Спроси человека: "Как ты думаешь, какой самый главный солдатский подвиг в Красной Армии?" Он ответит: "Танк подбить, или там самолет…" – и ошибется. Танк подбить – это конечно тоже почетно, а самолет – тем более (вот только как ты докажешь, что это ты его сбил, когда там вся рота палила в небо из винтовок?) но главный подвиг заключается не в этом. Ты спросишь: "Тогда какой? Линкор потопить, что-ли?" Я отвечу. Слушай сюда. Главный подвиг – это нае… ну то есть обмануть своего непосредственного начальника.

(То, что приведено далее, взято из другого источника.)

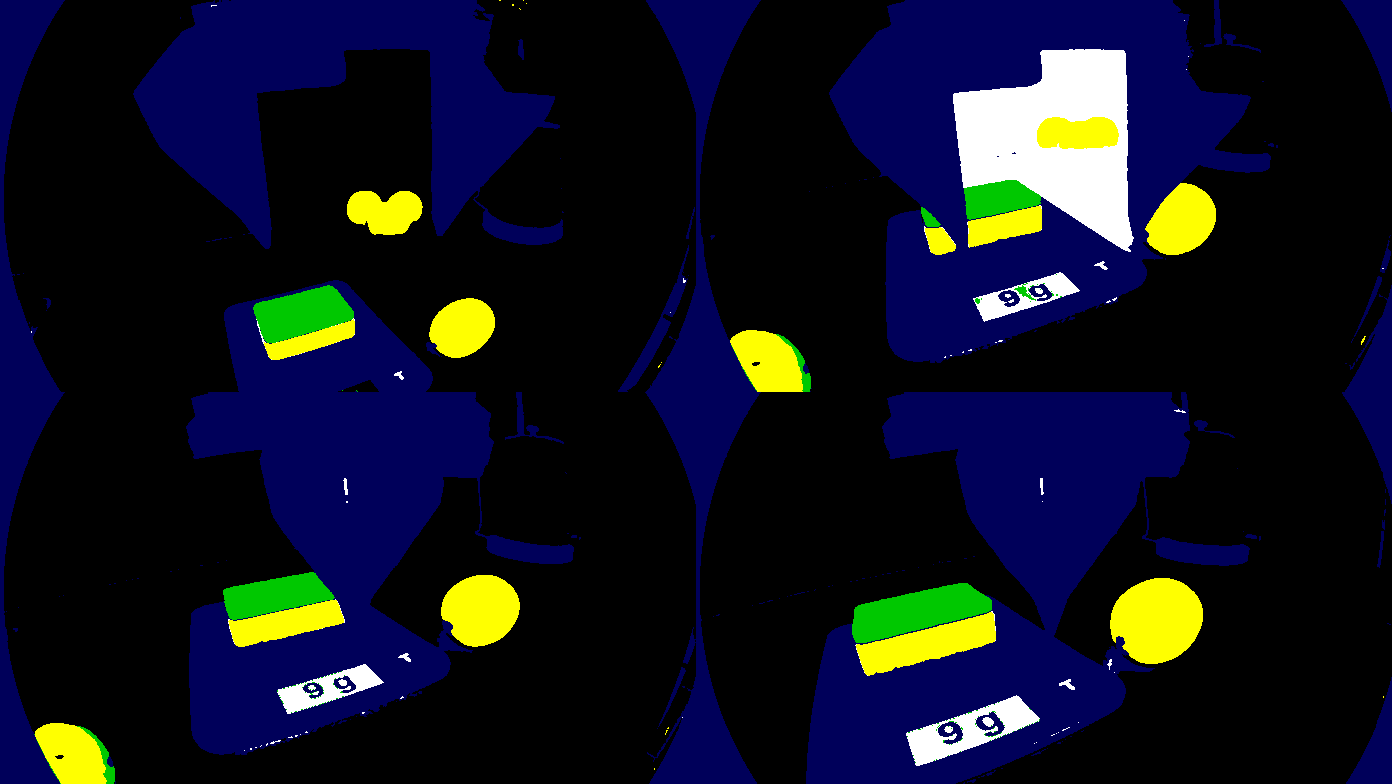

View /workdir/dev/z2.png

Это я к слову сказал "солдатский". На самом деле для любого военнослужащего, в любой армии, это самое важное умение и смекалки со смелостью тут требуется не меньше, чем чтобы танк поджечь. Ротные врут комбатам, те – комдивам, комдивы вводят в заблуждение маршалов, а маршалы ездят по ушам товарищу Ста… ты знаешь, кому.

Тут ведь как дело обстоит? Если командиру не покажешь, что ты делом занят, причем полезным, то он тебе это полезное дело сам найдет. Траву, например, покрасить, или дров лобзиком напилить… Его специально в училище этому обучали. И продвигают у нас того, кто во-первых: умеет начальству очки втереть и во-вторых: не допустить, чтобы подчиненные то же самое проделали с ним. Почему? Потому, что такой человек врагу тем более себя обмануть не даст, зато обманет его сам – тем он и полезен. В Красной Армии все врут всем, поэтому она непобедима.

Но есть одна категория военнослужащих, на которых это правило не действует. Знаешь, кто это? Нет, не повара. Это снайперы. Нет снайпера, который не мог бы провести кого угодно, потому что тут работает естественный отбор. В пехоте за тебя вся рота, за нею батальон, пушки, минометы, танки приданные, авиация… и все это работает, чтобы ты свою задачу выполнил. Тебя при выполнении могут конечно и убить, но специально задачу прикончить именно рядового Кирю не ставится. У снайпера все наоборот. Все, что перечислено – против него, а он или один, или с напарником. Разве что танки против них не пошлют, но все остальное только и будет ждать случая его ухайдакать. Хуже всего то, что рано, или поздно против тебя выползет такой же снайперюга и тут уж кто кого объегорит – тот и живой. Снайпер, которого обманули – мертвый снайпер.

В общем, тяжело так жить, Киря. А сейчас я тебе одну историю расскажу, пока горох варится. Было это еще до того, как я с Андреичем, старшиной нашим, познакомился. Аккурат в сорок втором, до того, как меня контузило.

* * *

Восточный берег реки был не таким уж и высоким, метров восемь на первый взгляд. Петр подумал, что в кои то веки славянам повезло. Вся луговина на западном берегу просматривалась на километр, вот только толку от этого не было никакого. С такой кручи хорошо обороняться, а вот наступать… Вниз прыгать, что-ли? Нырнешь – не вынырнешь. Но с другой стороны наступления вроде бы пока и не планировалось. После того, как немцы прорвались аж к Волге и к Кавказу, командованию было не до того.

Второй номер толкнул его в плечо, предлагая бинокль. Петр отказался, молча покачав головой. На зрение он никогда не жаловался, а если уж так нужно, то вот она, снайперка, под руками. В прицел глянуть недолго.

Окопчик, в котором они сидели, вырыли полковые разведчики для каких-то своих целей. С точки зрения снайпера позиция была никакой. Ни черта не видно. Ивняк, густо росший вдоль западного берега, загораживал позиции немцев и занятую ими деревню. Лезть на ту самую кручу был не вариант. Там все было пристреляно минометами и любое движение на гребне вызывало град мин, от осколков которых укрыться было попросту негде. Начать рыть там окоп означало заявить о себе открыто.

Наконец Петру надоело глазеть на ивы, он сел на дно окопчика и спросил:

– Давай покурим, что-ли?

Напарник кивнул, убрал бинокль в футляр и уселся напротив. Через минуту сквозь кусты поплыл махорочный дымок. Бояться было особо нечего по той же самой причине: немцам сквозь заросли тоже нихрена не видать.